After a series of relative simple yet heart-wrenching episodes, this week Violet Evergarden ramps into action mode. For only the second time in this entire enime there are no letters. Instead, now for something completely different: a train hijacking! Perhaps such a shift should not be too surprising. This is the finale arc, after all, and often to stories wish to go out with a bang and nothing highlights a climax like a genre shift. But this is not your typical action finales either. Whereas rising action is usually parallel to rising tension, with the audience increasingly excited about the prospect of the hero kicking arse and taking names, Violet Evergarden makes no attempt to fire up that particular hype machine. Yes, feel free to indulge in a moment of schadenfreude when a fist is served to a deserving face, but Violet Evergarden does not take much time to revel in it. Just listen to the score throughout the entire fight sequence. There is no hotblooded electric guitar, or the full blast of an orchestra. Instead we have a foreboding cello, a mournful trumpet, and a soldier’s dirge. I was sure how I was supposed to feel throughout the entire episode.
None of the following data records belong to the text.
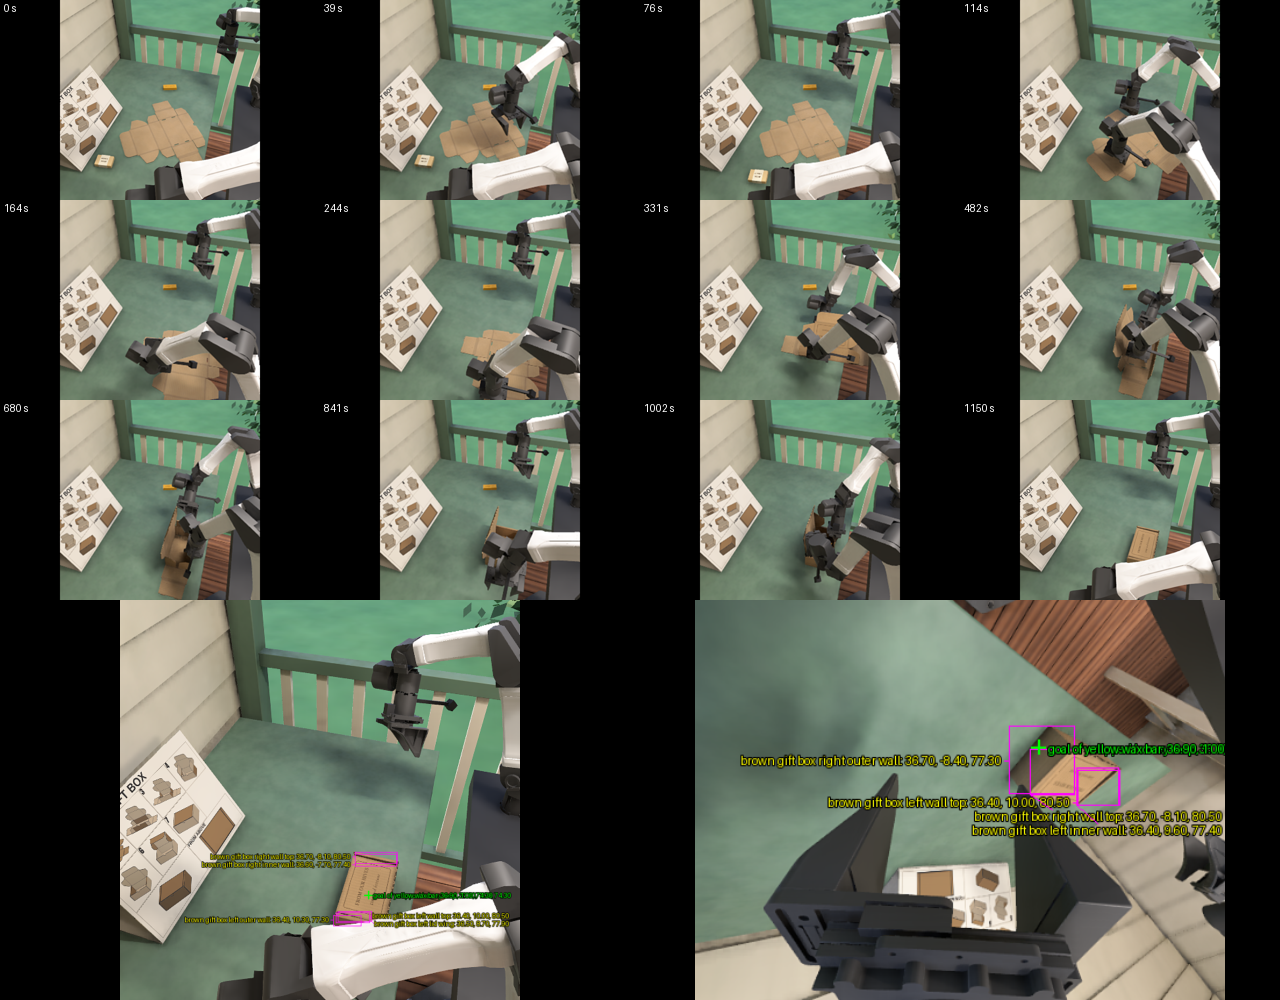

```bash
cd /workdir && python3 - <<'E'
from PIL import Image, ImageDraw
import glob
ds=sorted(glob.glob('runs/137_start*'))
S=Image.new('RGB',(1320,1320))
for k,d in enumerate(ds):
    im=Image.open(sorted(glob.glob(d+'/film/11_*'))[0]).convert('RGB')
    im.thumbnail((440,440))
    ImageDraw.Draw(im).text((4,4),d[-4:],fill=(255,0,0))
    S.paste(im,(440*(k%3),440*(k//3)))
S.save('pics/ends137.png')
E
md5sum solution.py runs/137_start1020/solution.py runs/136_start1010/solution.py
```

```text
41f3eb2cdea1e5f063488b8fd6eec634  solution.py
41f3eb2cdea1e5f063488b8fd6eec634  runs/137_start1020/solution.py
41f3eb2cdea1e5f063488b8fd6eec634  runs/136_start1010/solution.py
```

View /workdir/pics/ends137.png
Part of me did want to cheer Violet on, but I couldn’t get into it knowing that nobody was going to be happy about any of this.

Still, I just positively love steam trains, so any excuse to set an episode of anime in one is a winner in my book. Honestly, I was more excited about the train than anything else Violet Evergarden delivered this week. I wonder, though, if it is not more appropriate to think of this finale more in terms of theme than in terms of spectacle. Ever since had her epiphany moment back in episode 09 the only thing left to do was to test her new resolve, and this whole peace treaty thing will be her hardest test. Continuing on from last week, Violet had, with much difficulty and help from benefactors, managed to pull herself away from the battlefield. Others may look down on her, but she’s definitely come out better for it. But now she throws herself back in. It’s like watching a junkie descend once more into the underworld. Will Violet fall back into old habits? Or will her new self preservere? She’s apparently sworn to not kill again, but she’s not particularly effective. The same spectre as last week is raised. No matter how Violet’s past was, one had to admit that when she was a killing machine she was very good at it. And the ability to take a life is both to be feared and respected. But she who dealt in death now dealt in ink and paper. What good is writing letters compared to the full brutality of war? And that is Violet’s final test, not just to escape the battlefield, but to render it unnecessary, impotent. If she wants to protect her new peace, she can’t do it by fighting. She has a different way now, and with it she must end this war and maybe win Dietfried over in the process.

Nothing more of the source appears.